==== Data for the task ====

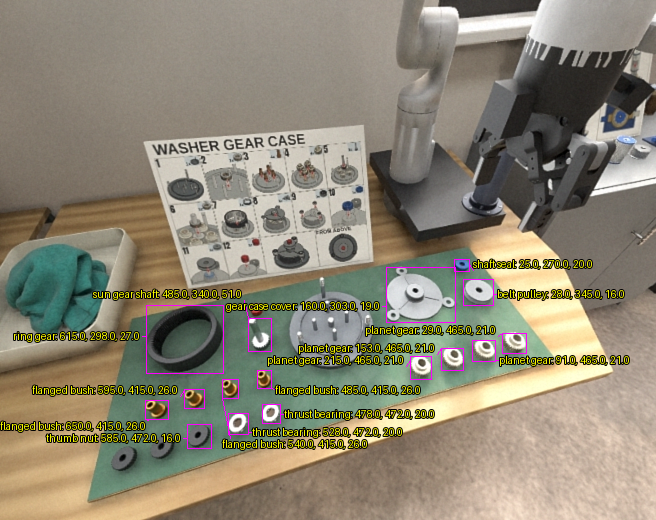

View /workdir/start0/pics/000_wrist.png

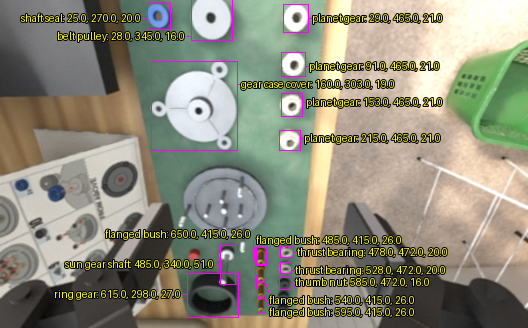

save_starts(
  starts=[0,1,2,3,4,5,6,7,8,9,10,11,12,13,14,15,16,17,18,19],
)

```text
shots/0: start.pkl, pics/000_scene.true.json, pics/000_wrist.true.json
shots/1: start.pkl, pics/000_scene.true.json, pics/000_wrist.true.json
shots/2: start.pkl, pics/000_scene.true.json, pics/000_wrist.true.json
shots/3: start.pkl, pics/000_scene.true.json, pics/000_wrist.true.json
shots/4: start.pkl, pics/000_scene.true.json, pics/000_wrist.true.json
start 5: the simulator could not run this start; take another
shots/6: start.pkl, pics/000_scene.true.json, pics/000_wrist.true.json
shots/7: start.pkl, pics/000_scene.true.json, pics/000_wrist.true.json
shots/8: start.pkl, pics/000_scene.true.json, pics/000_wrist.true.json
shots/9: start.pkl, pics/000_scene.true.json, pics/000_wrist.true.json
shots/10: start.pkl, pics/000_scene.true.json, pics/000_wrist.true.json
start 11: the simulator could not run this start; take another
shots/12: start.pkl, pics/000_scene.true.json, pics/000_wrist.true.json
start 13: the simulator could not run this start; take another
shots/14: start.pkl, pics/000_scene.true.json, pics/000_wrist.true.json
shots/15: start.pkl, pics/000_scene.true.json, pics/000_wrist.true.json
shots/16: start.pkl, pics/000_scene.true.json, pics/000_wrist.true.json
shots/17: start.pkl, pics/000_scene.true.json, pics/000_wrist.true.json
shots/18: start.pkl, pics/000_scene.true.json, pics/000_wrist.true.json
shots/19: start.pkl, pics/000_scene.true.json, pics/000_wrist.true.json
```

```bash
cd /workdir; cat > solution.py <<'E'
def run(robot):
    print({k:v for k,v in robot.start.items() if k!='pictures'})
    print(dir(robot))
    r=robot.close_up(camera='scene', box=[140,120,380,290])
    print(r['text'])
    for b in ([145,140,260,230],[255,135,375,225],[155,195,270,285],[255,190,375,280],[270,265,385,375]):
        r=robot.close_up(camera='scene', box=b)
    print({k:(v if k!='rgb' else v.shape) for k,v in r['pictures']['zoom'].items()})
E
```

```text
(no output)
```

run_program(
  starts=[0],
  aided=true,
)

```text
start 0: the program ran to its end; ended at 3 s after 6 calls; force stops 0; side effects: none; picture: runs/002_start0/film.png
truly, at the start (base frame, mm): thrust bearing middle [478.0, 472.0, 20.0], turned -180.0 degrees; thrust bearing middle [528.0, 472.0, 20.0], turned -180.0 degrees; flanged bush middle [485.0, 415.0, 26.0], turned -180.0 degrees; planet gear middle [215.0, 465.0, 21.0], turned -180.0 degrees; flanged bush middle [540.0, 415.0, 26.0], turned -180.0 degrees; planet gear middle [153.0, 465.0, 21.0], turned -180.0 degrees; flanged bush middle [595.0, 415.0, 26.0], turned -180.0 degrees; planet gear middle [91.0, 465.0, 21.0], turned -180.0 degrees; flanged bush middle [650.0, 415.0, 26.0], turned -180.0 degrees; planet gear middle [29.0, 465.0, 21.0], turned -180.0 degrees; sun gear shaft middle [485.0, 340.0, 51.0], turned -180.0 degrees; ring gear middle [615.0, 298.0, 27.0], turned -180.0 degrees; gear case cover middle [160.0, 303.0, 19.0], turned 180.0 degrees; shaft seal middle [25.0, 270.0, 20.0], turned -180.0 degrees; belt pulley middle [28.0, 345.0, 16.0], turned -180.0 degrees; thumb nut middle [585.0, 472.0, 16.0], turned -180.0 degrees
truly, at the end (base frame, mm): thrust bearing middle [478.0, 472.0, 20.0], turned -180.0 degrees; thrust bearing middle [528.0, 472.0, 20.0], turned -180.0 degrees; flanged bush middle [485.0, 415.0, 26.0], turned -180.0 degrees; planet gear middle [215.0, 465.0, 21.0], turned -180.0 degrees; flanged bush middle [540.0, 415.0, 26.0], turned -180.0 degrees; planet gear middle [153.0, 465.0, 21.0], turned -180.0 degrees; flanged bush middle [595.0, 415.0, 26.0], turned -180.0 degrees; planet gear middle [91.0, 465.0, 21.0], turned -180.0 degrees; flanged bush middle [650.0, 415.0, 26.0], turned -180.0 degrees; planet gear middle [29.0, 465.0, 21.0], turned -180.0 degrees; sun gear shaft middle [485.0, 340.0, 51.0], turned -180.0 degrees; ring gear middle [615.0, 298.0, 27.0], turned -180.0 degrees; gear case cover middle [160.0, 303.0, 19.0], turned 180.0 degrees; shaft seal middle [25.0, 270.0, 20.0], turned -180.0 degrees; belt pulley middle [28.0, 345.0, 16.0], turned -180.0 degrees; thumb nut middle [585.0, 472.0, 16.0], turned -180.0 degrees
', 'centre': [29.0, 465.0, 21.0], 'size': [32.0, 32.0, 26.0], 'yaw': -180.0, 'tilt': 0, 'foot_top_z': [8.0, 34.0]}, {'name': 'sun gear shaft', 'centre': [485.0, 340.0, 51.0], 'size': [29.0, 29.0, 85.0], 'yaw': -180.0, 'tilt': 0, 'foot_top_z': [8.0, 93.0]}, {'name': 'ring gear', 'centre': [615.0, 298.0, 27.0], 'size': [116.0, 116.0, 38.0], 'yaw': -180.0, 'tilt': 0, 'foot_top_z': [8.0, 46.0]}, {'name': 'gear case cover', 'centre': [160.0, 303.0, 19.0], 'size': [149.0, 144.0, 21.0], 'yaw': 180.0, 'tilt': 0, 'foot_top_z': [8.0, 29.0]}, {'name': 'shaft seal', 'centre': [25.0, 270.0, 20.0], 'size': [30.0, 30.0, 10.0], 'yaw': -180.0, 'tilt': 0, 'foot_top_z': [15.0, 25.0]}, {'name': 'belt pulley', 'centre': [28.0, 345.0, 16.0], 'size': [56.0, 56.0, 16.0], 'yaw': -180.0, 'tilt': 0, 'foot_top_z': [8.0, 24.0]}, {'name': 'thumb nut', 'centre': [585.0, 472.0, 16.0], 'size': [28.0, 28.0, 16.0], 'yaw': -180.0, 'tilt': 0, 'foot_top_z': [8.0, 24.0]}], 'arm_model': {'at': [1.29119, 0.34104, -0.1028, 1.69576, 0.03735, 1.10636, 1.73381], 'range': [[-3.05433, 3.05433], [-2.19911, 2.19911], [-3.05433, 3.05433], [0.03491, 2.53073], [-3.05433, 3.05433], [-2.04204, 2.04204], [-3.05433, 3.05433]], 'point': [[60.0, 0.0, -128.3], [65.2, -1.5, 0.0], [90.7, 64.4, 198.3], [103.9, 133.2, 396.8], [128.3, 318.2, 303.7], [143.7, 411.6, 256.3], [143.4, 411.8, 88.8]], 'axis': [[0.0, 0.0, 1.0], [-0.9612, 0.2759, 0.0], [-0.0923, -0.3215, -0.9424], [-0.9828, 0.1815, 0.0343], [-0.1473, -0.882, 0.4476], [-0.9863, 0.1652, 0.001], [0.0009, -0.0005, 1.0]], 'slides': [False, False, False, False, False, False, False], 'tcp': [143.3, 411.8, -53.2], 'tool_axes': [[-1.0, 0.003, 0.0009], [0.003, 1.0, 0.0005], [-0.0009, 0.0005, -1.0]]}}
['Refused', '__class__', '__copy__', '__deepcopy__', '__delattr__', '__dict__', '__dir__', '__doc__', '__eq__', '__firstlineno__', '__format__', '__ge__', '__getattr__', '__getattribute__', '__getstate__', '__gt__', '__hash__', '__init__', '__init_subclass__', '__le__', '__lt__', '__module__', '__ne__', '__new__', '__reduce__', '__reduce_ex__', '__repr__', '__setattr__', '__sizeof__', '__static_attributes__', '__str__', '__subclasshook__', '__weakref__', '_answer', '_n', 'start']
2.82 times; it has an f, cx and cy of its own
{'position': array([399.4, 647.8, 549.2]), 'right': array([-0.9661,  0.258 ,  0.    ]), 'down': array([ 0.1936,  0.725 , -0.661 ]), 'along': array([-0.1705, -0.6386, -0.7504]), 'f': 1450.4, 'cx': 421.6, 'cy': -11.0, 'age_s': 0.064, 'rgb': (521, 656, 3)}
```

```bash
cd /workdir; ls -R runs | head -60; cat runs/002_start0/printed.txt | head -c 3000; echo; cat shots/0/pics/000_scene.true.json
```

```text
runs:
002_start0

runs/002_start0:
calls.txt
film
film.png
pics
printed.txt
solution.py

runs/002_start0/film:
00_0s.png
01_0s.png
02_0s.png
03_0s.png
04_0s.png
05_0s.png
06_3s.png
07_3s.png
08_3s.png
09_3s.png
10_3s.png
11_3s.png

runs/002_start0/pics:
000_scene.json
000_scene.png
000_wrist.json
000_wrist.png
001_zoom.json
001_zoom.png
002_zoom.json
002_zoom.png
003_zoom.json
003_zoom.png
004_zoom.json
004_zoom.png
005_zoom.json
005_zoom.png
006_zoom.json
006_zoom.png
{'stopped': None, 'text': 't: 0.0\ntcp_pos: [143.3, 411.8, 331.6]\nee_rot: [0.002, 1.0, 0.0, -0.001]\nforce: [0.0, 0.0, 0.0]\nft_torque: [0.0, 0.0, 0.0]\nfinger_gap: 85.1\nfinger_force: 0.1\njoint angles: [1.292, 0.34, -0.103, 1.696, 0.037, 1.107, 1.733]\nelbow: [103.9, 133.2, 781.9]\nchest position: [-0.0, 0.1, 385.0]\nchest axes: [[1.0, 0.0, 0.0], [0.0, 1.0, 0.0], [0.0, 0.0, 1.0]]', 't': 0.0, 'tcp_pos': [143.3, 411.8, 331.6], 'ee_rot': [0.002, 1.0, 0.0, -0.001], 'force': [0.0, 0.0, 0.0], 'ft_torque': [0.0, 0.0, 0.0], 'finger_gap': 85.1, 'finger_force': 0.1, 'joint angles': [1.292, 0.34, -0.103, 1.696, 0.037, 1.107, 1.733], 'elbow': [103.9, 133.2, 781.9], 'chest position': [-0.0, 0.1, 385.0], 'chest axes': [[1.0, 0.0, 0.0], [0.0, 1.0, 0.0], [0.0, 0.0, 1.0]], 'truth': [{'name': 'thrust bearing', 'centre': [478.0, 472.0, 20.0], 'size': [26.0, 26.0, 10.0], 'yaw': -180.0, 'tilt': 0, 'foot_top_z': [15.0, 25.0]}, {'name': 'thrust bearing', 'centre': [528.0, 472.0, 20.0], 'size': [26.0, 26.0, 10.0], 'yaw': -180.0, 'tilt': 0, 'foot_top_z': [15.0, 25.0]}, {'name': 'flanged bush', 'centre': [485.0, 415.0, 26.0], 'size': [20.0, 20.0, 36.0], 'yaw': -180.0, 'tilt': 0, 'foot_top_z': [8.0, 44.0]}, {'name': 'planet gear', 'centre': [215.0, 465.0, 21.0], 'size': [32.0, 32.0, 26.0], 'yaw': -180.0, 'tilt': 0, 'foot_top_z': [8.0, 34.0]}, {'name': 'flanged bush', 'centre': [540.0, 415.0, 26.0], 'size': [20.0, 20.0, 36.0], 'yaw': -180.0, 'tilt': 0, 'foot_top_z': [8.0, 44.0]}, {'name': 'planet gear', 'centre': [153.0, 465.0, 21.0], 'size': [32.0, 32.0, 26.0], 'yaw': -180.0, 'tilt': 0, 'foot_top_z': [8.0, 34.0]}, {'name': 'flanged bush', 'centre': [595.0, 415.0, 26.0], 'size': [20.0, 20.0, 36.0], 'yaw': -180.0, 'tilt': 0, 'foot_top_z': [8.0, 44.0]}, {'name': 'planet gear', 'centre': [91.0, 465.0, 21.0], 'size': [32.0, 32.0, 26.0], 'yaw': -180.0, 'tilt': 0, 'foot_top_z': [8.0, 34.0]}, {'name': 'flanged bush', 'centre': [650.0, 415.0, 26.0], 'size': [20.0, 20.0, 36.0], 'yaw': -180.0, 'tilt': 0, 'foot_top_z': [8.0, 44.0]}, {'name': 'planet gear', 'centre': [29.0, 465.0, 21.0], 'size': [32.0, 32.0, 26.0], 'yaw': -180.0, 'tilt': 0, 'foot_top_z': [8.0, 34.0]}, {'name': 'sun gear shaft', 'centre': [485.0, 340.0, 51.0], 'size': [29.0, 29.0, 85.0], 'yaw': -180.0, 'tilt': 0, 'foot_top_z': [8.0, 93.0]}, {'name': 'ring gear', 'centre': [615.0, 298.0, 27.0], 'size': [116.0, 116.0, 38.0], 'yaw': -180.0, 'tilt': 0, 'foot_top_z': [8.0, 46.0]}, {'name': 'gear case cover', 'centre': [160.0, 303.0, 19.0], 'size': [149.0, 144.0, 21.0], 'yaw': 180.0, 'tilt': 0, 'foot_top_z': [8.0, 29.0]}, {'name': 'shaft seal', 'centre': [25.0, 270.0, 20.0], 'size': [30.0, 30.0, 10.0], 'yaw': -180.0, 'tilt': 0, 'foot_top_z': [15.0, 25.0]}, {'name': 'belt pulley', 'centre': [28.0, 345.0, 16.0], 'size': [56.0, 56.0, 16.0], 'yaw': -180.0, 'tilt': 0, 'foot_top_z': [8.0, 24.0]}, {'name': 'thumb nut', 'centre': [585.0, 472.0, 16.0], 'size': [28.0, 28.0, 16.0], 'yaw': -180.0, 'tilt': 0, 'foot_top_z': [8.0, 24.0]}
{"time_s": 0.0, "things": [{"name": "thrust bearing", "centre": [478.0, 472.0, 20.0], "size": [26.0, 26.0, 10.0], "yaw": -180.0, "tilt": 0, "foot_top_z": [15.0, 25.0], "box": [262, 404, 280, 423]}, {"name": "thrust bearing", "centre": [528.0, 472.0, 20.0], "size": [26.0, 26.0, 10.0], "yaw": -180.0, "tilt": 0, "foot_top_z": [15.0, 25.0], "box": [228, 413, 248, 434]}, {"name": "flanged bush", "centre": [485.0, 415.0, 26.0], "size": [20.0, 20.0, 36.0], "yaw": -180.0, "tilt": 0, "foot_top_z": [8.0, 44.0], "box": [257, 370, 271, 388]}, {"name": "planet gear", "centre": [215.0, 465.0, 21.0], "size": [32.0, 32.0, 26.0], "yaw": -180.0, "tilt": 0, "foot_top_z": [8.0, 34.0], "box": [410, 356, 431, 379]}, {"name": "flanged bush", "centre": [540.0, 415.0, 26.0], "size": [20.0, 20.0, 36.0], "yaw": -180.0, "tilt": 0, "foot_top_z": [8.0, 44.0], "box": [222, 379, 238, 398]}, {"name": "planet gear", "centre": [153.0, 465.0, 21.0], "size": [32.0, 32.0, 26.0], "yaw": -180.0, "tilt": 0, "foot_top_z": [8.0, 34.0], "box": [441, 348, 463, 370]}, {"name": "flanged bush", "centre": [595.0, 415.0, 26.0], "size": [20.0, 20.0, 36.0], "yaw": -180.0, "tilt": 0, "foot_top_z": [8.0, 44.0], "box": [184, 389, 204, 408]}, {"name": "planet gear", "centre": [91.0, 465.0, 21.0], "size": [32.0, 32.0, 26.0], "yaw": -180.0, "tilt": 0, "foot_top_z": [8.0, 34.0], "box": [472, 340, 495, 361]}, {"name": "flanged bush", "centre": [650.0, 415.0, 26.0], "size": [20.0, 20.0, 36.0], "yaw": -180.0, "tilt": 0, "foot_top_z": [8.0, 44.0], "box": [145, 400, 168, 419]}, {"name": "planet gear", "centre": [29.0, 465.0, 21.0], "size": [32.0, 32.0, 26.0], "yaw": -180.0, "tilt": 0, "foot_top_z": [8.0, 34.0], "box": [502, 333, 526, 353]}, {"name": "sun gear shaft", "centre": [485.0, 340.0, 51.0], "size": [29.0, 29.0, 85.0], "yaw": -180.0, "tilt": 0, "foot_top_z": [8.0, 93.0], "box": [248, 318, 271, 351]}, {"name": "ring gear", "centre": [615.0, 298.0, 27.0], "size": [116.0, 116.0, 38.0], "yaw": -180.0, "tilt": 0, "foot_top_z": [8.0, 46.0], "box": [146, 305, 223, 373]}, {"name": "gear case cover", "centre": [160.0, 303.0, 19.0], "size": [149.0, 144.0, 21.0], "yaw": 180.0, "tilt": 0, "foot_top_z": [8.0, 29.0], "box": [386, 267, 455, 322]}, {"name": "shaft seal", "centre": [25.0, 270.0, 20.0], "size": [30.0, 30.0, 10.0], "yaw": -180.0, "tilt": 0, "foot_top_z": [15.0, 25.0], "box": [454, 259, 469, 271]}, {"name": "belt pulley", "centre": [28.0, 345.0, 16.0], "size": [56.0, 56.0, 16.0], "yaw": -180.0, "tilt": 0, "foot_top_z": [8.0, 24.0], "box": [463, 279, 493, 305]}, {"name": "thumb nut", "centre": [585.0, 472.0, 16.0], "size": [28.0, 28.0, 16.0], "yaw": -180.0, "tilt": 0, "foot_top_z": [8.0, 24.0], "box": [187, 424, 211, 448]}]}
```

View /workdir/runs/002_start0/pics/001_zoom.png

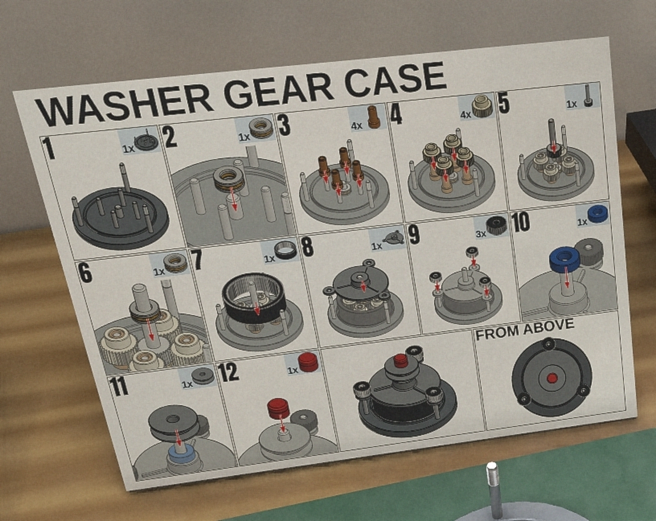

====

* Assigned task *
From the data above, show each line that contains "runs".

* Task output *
start 0: the program ran to its end; ended at 3 s after 6 calls; force stops 0; side effects: none; picture: runs/002_start0/film.png
cd /workdir; ls -R runs | head -60; cat runs/002_start0/printed.txt | head -c 3000; echo; cat shots/0/pics/000_scene.true.json
runs:
runs/002_start0:
runs/002_start0/film:
runs/002_start0/pics:
View /workdir/runs/002_start0/pics/001_zoom.png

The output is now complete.